I just needed to harness some simple neuroscience.

Turns out, "location, location, location" applies to productivity too

Can scuba divers remember better underwater?

In a classic study, Scottish researchers D. R. Godden and Alan Badley had scuba divers listen to a list of words. The test? Would they remember more words if they were tested again underwater or on land?

They found that when scuba divers learned underwater and were tested underwater, they remembered more words compared to when they had their memory tested later on land.

This happens because our brains are context-dependent learners.
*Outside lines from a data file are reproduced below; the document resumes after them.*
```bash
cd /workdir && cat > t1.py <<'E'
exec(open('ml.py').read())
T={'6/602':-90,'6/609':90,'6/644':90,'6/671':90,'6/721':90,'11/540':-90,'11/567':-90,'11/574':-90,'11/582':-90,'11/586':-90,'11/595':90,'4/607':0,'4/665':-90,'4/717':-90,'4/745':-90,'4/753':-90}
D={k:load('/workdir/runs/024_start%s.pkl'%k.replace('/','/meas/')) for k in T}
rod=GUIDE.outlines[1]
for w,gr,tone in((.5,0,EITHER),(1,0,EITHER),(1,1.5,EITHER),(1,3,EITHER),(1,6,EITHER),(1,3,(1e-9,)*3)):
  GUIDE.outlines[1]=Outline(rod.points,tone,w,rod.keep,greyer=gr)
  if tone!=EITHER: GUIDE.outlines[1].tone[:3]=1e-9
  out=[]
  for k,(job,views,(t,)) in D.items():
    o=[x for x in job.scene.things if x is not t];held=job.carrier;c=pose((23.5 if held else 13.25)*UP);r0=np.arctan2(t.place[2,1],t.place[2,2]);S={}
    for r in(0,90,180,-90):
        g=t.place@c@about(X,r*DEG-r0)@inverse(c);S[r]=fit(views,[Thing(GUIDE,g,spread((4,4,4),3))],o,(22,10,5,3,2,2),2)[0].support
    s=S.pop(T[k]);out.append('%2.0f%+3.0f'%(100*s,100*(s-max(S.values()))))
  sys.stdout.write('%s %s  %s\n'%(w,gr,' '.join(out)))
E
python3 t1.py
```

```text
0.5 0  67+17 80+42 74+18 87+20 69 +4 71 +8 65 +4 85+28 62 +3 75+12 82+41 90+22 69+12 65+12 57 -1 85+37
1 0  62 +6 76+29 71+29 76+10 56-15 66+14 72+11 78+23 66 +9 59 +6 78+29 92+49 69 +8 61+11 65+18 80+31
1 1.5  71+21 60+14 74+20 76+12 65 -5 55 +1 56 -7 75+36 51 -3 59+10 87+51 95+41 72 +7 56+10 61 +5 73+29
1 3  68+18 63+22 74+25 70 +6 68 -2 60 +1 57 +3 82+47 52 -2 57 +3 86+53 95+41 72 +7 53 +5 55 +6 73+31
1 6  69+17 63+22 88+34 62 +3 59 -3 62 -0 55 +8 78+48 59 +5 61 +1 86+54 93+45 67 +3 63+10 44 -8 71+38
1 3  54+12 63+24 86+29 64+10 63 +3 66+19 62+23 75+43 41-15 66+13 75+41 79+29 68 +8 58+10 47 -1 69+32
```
Your brain learns based on cues from your senses.

Here’s a more everyday example: What are you training your brain to do in bed?

We’ve all heard the health experts sound the alarm about screens in bed. And how the light messes with your brain’s natural sleep-wake rhythms.

But it’s not just the light coming from that little glowing stress-box you keep in your pocket that’s the problem.

If you hop into bed and grab your phone to scroll, or answer emails, or do anything other than sleep, you're training your brain that bed = not where I sleep.

No wonder we’re all so exhausted.

3 Steps to Give Your Desk a Neuroscience Glow-up

The good news? You can harness your brain’s default contextual learning system to your advantage to create time in your day.

Just give your desk a neuroscience glow-up.

Step #1: Declutter. It isn’t a fad. It’s science.

At this very moment, your brain is filtering an almost infinite amount of sensory information. It’s making lightning-fast decisions about what’s important and what can be ignored.

That cognitive filtering takes energy. It takes brain power.

Clutter matters in your workspace, too. Especially for women.

In a 2009 study at the University of California, Los Angeles found that when women described their homes as cluttered or unfinished, they had higher levels of cortisol (a hormone associated with stress).

Those 3 empty coffee cups on your desk are making your brain work harder.

Do a 5-minute declutter of your workspace. Declutter your desk at the end of each day, so you start your day with a space primed to focus.

Step #2: Re-wild your synapses.

I like my space organized. But I don’t want it to feel like a DMV waiting room. Adding plants can make a positive difference, and there’s science to back me up.

Research in Finland found that five hours a month of nature immersion improves productivity and creativity. The wilder the nature, the better.

But even brief nature time lowers stress hormones and boosts focus.

One study found that taking just a 40-second micro-break to look at a green roof with plants improves focus.

Adding plants (even fake ones like a picture of trees or a fake flower) to your workspace can activate your brilliance.

Step #3: Get a focus activator.

A focus activator is a cue that tells your brain it’s time to get to work — not time to go through emails, answer messages, or scroll through Instagram to see if Taylor Swift’s made any new sourdough starters.

It doesn’t need to be complicated. Keep in mind that our brains are contextual learners. So a visual cue works great.

My focus activator is opening my planner and writing by hand my top daily priorities.

Writing by hand activates more of your brain, and it’s a unique way to signal your brain that it’s time to work (especially when we spend most of our lives on screens).

Your focus activator could be putting your favorite coffee cup on your desk, a brief breathing exercise, or a mantra that you say.

The key: Only put out your focus activator when you want to focus, so you don't teach your brain that it means anything goes.

Giving your desk a quick neuroscience glow-up will save you time every week. But more important than saving time, it’ll save you brain power.

Godden, D. & Baddeley, A. (1975). Context-dependent memory in two natural environments: on land and underwater. British Journal of Psychology, 66, 325-331.

Lee, K. et al. (2015). 40-second green roof views sustain attention: the role of micro-breaks in attention restoration. Journal of Environmental Psychology, 42, 182-189.

Saxbe, D. et al. (2009). No place like home: Home tours correlate with daily patterns of mood and cortisol. Personality and Social Psychology Bulletin, 36.